Answer The dissemination of conclusions from a marketing research project is the subject of rules B49 to B61. B49 of the Code states that researchers must not knowingly allow the dissemination of conclusions from a market research project, which are not adequately supported by the data. B59 provides that members must take reasonable steps to check and where necessary amend any client-prepared materials prior to publication to ensure that the published research results will not be incorrectly or misleadingly reported. Under B60, members must take reasonable steps to ensure that findings from a research project, published by themselves or in their employer’s name, are not incorrectly or misleadingly presented. Further B61 states that if members are aware, or ought reasonably to be aware, that findings from a research project have been incorrectly or misleadingly reported by a client he/she must at the earliest opportunity refuse permission for the client to use their name further in connection with the incorrect or misleading published findings and publish in an appropriate forum the relevant technical details of the project to correct any incorrect or misleading reporting. In addition A7 states that members must take reasonable steps to ensure that others do not breach or cause a breach of this Code. This, of course, includes clients.

Thus, the Code makes it clear that researchers who are aware of a prima facie case of misrepresentation of research conclusions; ie between the results of a survey and the conclusions drawn from those contents, have obligations under these rules, to bring this matter to the client's urgent attention and to seek and obtain, either a fully satisfactory explanation or justification of these differences or the withdrawal of the misleading documentation and its substitution by one which properly reflects the content of the project. To omit raising these issues with the client would imply the market research agency's collusion with the client to distort the views of the respondents, which would damage not only the market research agency's reputation but that of the entire market research profession.

See: MRS Code of Conduct: Rules B49 to B61

Question A third party wishes to query aspects of research the agency did for a client and has requested copies of the questionnaire, which the client prefers the agency not to release. B50 says that members must comply with reasonable requests to make available to anyone the technical information necessary to assess the validity of any published findings from a research project, while the contract between the client and the agency says that the questionnaire is the property of the client who pays for its development. How is Rule B50 to be applied?

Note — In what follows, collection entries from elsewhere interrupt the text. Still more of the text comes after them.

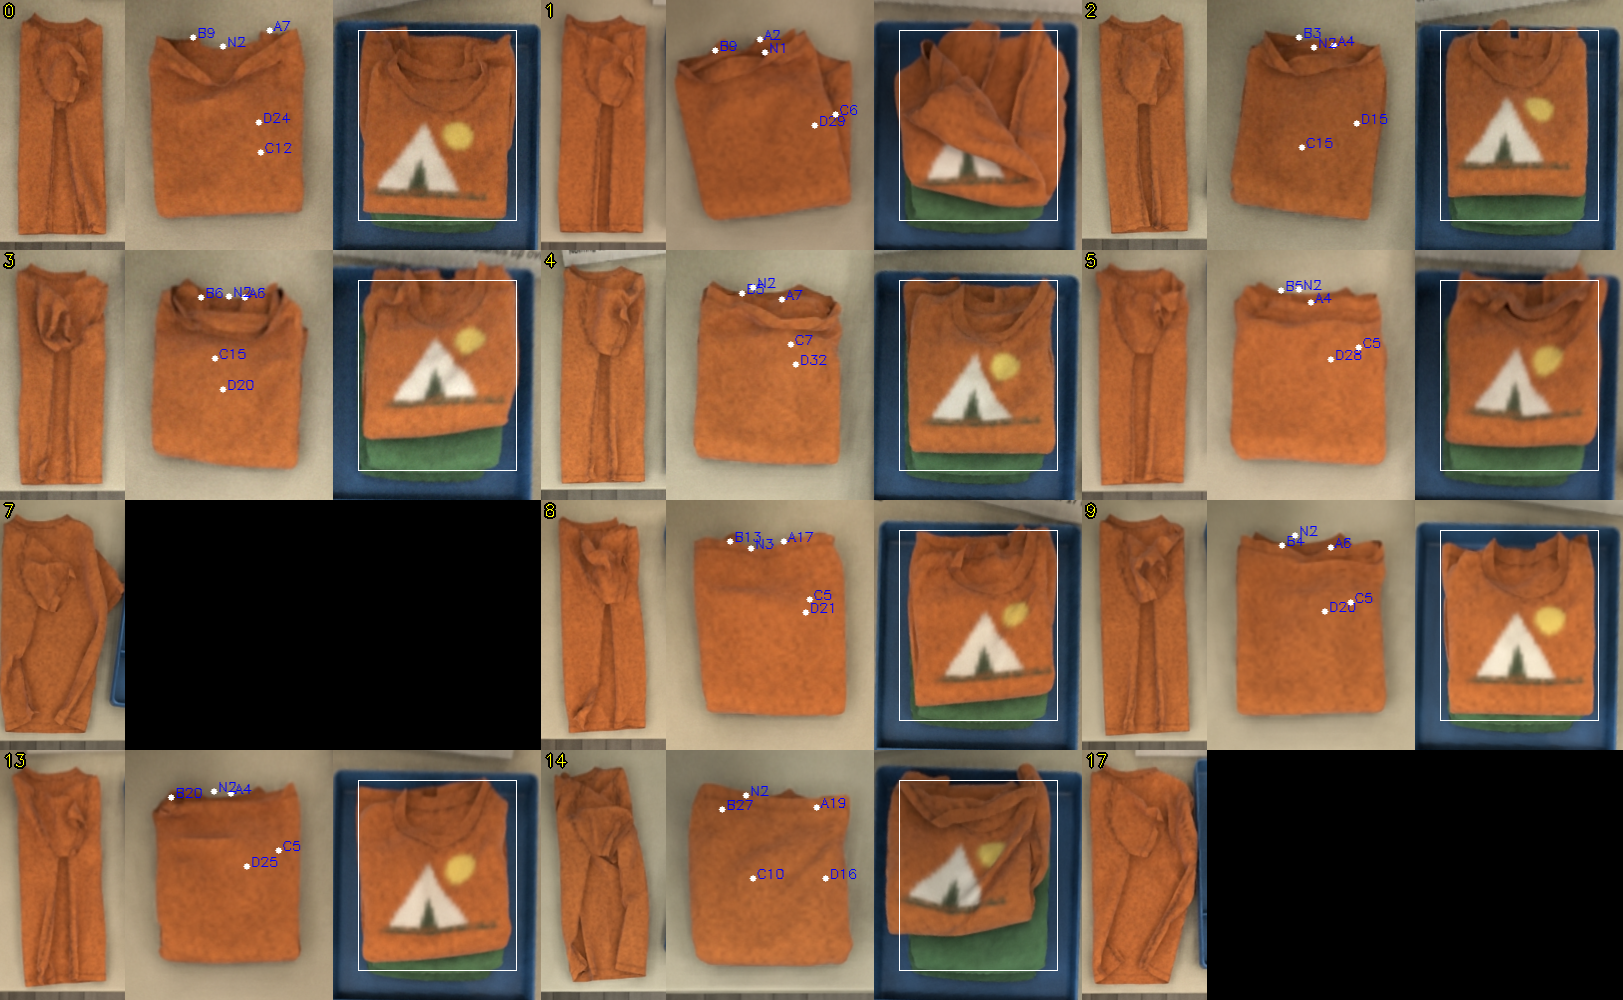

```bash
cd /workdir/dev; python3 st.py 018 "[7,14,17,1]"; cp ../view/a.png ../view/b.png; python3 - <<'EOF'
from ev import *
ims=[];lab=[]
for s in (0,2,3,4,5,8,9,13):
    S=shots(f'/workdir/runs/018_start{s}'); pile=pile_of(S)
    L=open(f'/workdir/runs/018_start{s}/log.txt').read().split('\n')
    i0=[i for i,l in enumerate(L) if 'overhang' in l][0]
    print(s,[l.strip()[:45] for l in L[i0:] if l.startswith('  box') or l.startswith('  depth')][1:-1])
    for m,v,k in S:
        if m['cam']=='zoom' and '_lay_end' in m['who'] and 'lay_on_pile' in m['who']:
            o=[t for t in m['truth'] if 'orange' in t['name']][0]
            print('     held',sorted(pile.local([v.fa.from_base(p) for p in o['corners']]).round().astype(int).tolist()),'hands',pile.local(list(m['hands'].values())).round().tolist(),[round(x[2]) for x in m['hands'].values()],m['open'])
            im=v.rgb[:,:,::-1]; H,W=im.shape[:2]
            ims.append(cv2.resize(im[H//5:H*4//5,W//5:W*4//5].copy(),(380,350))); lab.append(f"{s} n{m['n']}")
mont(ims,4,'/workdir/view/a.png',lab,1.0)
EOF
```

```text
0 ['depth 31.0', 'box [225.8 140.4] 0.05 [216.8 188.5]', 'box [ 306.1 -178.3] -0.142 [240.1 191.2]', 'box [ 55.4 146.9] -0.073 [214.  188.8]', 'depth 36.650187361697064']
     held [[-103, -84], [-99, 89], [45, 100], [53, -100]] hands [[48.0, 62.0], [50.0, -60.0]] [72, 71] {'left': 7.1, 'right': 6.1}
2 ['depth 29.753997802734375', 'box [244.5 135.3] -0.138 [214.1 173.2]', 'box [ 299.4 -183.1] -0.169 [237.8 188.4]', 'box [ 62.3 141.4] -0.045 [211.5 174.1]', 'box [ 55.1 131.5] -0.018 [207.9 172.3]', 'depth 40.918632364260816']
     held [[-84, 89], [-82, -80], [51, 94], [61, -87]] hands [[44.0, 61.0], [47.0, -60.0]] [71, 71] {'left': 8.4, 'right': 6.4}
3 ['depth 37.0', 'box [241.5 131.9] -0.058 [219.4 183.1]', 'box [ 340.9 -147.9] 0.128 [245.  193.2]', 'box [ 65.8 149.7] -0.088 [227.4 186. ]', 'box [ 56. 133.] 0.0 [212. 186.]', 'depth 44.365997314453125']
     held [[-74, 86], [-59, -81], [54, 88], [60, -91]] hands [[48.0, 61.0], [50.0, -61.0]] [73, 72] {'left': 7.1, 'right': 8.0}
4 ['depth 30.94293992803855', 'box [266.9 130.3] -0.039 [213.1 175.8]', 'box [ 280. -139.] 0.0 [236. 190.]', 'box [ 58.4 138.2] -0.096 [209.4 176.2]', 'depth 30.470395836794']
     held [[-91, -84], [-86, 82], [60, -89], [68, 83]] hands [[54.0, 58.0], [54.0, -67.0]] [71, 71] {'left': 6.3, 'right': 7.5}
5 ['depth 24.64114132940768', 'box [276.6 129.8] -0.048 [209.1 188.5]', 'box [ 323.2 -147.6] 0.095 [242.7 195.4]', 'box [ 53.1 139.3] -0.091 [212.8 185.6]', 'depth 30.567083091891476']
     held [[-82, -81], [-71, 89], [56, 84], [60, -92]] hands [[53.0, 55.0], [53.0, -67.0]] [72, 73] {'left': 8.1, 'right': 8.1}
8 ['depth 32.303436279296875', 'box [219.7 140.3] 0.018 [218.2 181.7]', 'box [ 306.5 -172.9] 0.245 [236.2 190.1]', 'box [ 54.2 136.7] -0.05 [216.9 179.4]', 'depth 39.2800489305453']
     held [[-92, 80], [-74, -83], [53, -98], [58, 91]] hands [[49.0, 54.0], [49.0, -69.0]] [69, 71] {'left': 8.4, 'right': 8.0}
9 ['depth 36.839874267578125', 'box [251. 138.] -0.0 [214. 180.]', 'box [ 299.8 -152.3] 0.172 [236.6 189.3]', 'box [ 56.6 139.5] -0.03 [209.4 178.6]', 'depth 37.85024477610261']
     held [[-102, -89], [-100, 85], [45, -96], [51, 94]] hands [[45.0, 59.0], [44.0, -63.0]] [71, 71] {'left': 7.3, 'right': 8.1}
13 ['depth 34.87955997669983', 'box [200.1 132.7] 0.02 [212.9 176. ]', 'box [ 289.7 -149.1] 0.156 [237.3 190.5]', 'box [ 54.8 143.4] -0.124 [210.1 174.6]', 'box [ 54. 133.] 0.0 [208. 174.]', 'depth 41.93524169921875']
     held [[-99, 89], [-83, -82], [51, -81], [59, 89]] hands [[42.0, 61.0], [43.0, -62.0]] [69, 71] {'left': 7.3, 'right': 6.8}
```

Answer If an agency's methodological competence has been questioned, that agency has the right, if not the duty, to provide such information about segments of the questionnaire used and the broad range of responses to those segments, to reassure the questioner that any inferences made in a report overly published, by the client has been properly made. However, this applies only where a report prepared for the client has been published and its contents are in the public domain and can thus be criticised by third parties. If no part of a report published for a client has been made public by the client, then it cannot be reasonably challenged by an external third party. Only information that has been made public can be challenged for validity by third parties.